Students shared fears and concerns on a myriad of issues, both global and personal: the realization that skin color seems to dictate who has power; the outrage when discovering that not everyone has affordable healthcare; the joy of teamwork while playing hockey.

Then the littlest boy, the one who rarely engages, the one who at every recess  has stood on the edge of the playground and watched others, padded over and took the stage, his dark hair falling into his eyes.  I swallowed hard, clutching my Kleenex.  I knew what he was about to say.

“I’m here today to talk about loneliness…something I know a lot about.”  His voice was soft.  The audience leaned forward in their seats, catching every word, their eyes riveted to his face. “Ever since I moved here I have hoped to make a friend, but nobody seems to notice me.”   I wanted to leap from my seat and hug him.
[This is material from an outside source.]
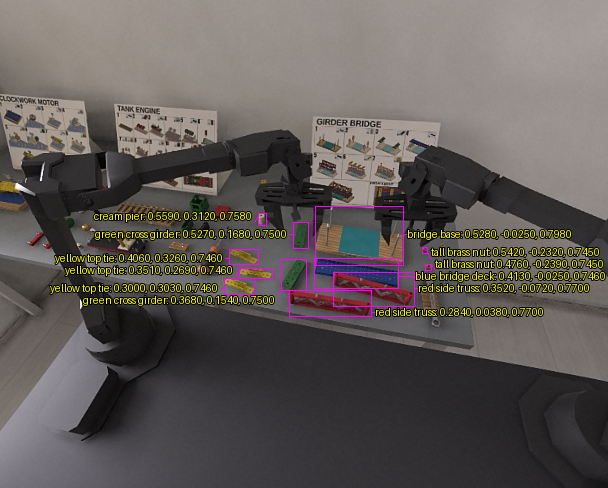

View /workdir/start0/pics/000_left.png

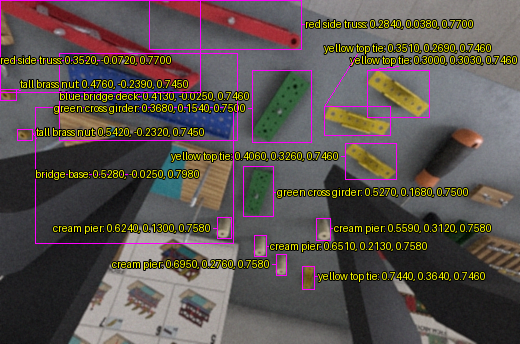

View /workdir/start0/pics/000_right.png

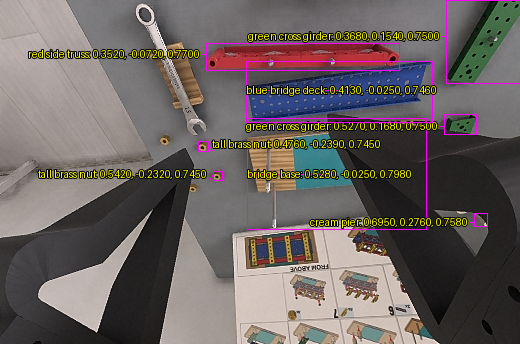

He had done it.  They ALL had done it.  It was the end of my final year of teaching, with just 26 days left of school, and I had finally gotten to the core of what I love most: students inspired to change the world; students knowing they can make a difference; students writing their hearts out and being heard.

4 Comments

  1. Cathy Krizik on May 8, 2017 at 1:30 pm

    Can I be that little boy’s friend? I love him! It’s the vulnerability that jumps off the page.
    26 days left? Wow. I’d remind you to walk each remaining day with your eyes and heart wide open except I know you already are.



  2. Margery Eriksson on May 8, 2017 at 7:00 pm

    Words fail me, dear Vanya. THIS is brilliant and your students will never forget their moment giving that speech. Wow! Forwarding this to everyone I know who has ever been a teacher. I’d love to know how the administrators and parents responded. Did the little lonely boy find a friend?



  3. Mona Halaby on May 9, 2017 at 12:18 pm

    Vanya, you are an amazing teacher! You empowered your students in ways very few teachers do. I am so impressed with their abilities to hone on what’s most important for them and for the world. You have taught them that their voices count! Bravo!



  4. Jen Fraisl on May 30, 2017 at 4:37 pm

    Vanya,
    Thank you for choosing to be a teacher, for in your many years of sharing your talents and your heart with children, you have masterfully guided their lives. I feel so fortunate that both of my kids had your loving guidance in their school years. I am deeply grateful to you.